As far I know, you can't calculate distance with these algorithms. There are efforts made to calculate the distance from the coherent-to-defuse ratio but this is not very reliable, because it is strongly depended on the room measures. However, this would be of course very helpful for a lot of applications. From this algorithms you only get azimuth and elevation angle.

fakufaku commented 6 years ago

That is correct, most of these algorithms only return the angles. With the exception of SRP-PHAT which seems to have a near field mode (see the doc ans source). In this case, you also provide a list of candidate distances r which is used to produce mode vectors with different norms. I don't know if the near field SRP has been really tested, so please let us now the result.

akhilvasvani commented 6 years ago

I have tried testing it with several radius values. Not much difference. Anyhow, solved a couple of my problems. Thank you.

fakufaku commented 6 years ago

@akhilvasvani One last thing, I saw that your microphones are separated by several meters. In that case, the frequency range [2900, 3500] will be plagued by aliasing. You need to use much lower frequency, say [100, 500].

akhilvasvani commented 6 years ago

Ok, I made a mistake. I inputted all my microphones and room dimensions in inches instead of centimeters. Now that I have corrected that—all my numbers are a LOT smaller.

I know you mentioned that: "The spacing should be somewhere around half or a quarter of the wavelength of the frequency bands." And I'm almost certain you're using the formula: v = l*f (where v is speed of sound, l is the wavelength, and f is the frequency) to find the frequency.

Since we're in a reverberant room—the speed of sound is not exactly 34,300 cm/s. And my room is not exactly a square.

However, when I input your changes and put in the frequency band [100,500] MUSIC improves in finding the right azimuth, but TOPS and SRP become bad. When I put in [2900,3500] as my frequency band SRP and TOPS improve significantly.

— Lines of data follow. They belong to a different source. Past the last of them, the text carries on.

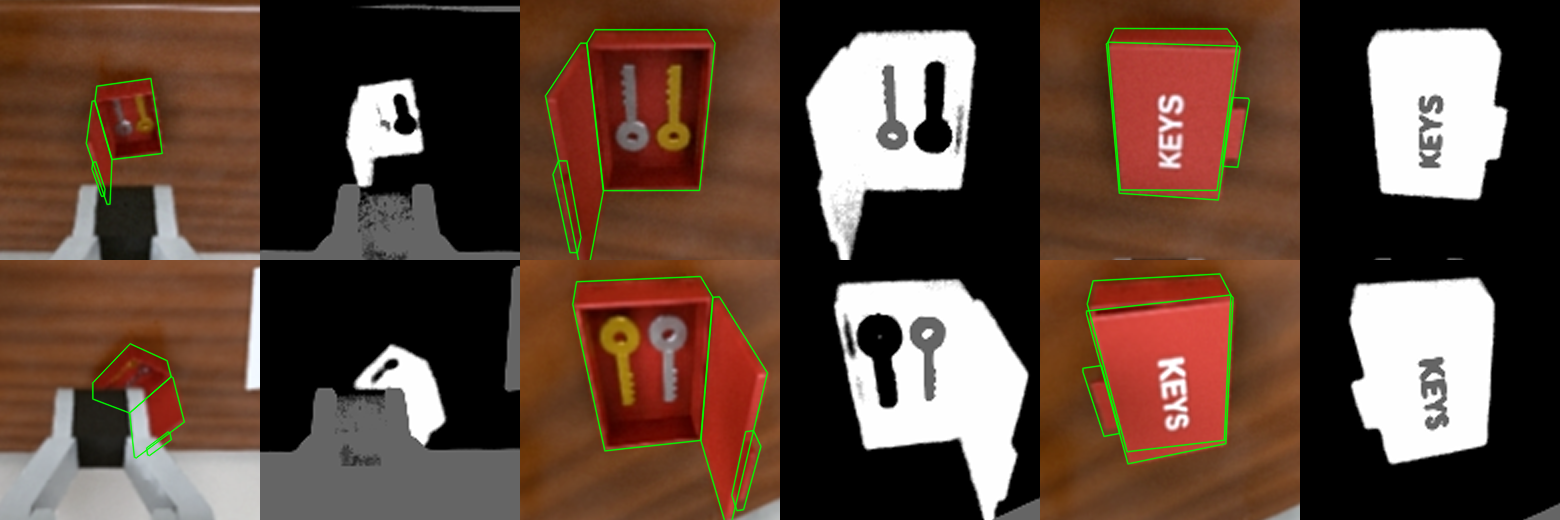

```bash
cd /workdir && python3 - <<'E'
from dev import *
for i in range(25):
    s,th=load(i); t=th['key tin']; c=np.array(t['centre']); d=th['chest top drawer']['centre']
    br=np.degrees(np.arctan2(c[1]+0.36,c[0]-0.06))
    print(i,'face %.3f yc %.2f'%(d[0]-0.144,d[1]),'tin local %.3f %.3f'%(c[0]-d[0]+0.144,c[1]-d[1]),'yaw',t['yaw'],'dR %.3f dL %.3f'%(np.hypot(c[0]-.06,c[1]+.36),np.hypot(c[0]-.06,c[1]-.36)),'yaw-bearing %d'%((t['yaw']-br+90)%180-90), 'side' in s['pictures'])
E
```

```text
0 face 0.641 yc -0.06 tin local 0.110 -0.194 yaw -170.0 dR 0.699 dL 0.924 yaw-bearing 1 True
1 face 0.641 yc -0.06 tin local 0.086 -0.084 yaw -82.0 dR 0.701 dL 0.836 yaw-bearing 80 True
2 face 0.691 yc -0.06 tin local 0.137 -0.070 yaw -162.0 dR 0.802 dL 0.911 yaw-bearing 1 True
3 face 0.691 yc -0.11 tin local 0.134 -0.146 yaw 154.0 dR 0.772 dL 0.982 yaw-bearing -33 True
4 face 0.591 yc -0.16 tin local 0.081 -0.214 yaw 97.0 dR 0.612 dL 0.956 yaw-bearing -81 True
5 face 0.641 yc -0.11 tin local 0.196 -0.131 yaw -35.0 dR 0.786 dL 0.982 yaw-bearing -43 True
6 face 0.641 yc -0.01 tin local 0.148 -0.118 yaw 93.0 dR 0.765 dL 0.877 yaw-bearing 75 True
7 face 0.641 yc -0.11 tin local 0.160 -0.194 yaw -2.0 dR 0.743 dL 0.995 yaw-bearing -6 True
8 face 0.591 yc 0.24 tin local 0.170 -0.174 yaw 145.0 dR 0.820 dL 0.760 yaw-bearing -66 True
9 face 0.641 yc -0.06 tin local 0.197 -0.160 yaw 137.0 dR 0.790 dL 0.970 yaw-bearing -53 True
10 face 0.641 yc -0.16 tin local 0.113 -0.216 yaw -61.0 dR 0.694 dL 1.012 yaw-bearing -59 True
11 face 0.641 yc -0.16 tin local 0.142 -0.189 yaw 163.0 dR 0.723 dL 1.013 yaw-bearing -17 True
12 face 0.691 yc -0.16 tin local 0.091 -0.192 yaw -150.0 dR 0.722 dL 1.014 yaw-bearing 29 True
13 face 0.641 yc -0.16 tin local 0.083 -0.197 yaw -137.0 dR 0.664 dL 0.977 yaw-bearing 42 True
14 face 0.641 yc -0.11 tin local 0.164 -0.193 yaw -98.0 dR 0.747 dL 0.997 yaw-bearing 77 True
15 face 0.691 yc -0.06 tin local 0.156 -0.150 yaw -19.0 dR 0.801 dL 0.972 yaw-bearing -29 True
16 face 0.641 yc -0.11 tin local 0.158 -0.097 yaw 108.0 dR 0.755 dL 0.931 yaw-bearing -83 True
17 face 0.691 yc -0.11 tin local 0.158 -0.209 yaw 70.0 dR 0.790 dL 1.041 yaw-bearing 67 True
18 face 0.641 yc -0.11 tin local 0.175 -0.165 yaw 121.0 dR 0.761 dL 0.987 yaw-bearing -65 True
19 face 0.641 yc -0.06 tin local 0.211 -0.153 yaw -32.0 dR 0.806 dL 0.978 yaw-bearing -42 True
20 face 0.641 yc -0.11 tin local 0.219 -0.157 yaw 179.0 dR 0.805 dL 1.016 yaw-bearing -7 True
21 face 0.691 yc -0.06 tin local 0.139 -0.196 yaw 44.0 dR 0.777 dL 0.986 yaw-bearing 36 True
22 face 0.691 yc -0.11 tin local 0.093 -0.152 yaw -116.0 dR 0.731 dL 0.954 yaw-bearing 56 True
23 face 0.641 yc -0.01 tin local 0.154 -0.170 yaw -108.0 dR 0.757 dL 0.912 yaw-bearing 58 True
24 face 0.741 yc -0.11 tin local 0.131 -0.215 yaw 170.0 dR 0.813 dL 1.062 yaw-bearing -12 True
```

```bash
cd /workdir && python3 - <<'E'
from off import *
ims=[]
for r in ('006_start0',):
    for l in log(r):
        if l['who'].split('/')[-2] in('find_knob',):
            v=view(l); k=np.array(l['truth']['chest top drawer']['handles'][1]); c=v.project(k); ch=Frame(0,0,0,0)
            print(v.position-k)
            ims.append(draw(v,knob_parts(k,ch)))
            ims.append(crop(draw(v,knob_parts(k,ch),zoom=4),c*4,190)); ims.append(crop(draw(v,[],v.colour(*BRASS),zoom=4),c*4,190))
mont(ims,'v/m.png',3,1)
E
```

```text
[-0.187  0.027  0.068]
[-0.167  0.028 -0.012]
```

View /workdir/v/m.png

Is there something I am missing in this picture to accurately determine the frequency bands for SPR and TOPS? If so, why?

Thank you @fakufaku

fakufaku commented 6 years ago

@akhilvasvani

akhilvasvani commented 5 years ago

Thanks.

kehinde-elelu commented 3 years ago

Hey @akhilvasvani. I am currently trying to find the distance between the sound source and microphone array, the DOA algorithm just provides us with the angle of the sound source. Are you able to use the lib to figure out the distance?

fakufaku commented 3 years ago

@ELELUABDULSALAM , the DOA algorithms in the package are not appropriate to find the distance.

kehinde-elelu commented 3 years ago

@fakufaku what do you suggest I use to locate the sound distance

fakufaku commented 3 years ago

I have replied in issue #243 .

akhilvasvani commented 3 years ago

@ELELUABDULSALAM, as @fakufaku and you mentioned, the pyroomacoutics library provides angles where the sound source is located. That said, I am exploring an alternative strategy of using a clustering to determine the true sound source location given multiple candidate locations. Check out my repo.

akhilvasvani commented 3 years ago

@fakufaku I have replied in issue #243 as well with a question.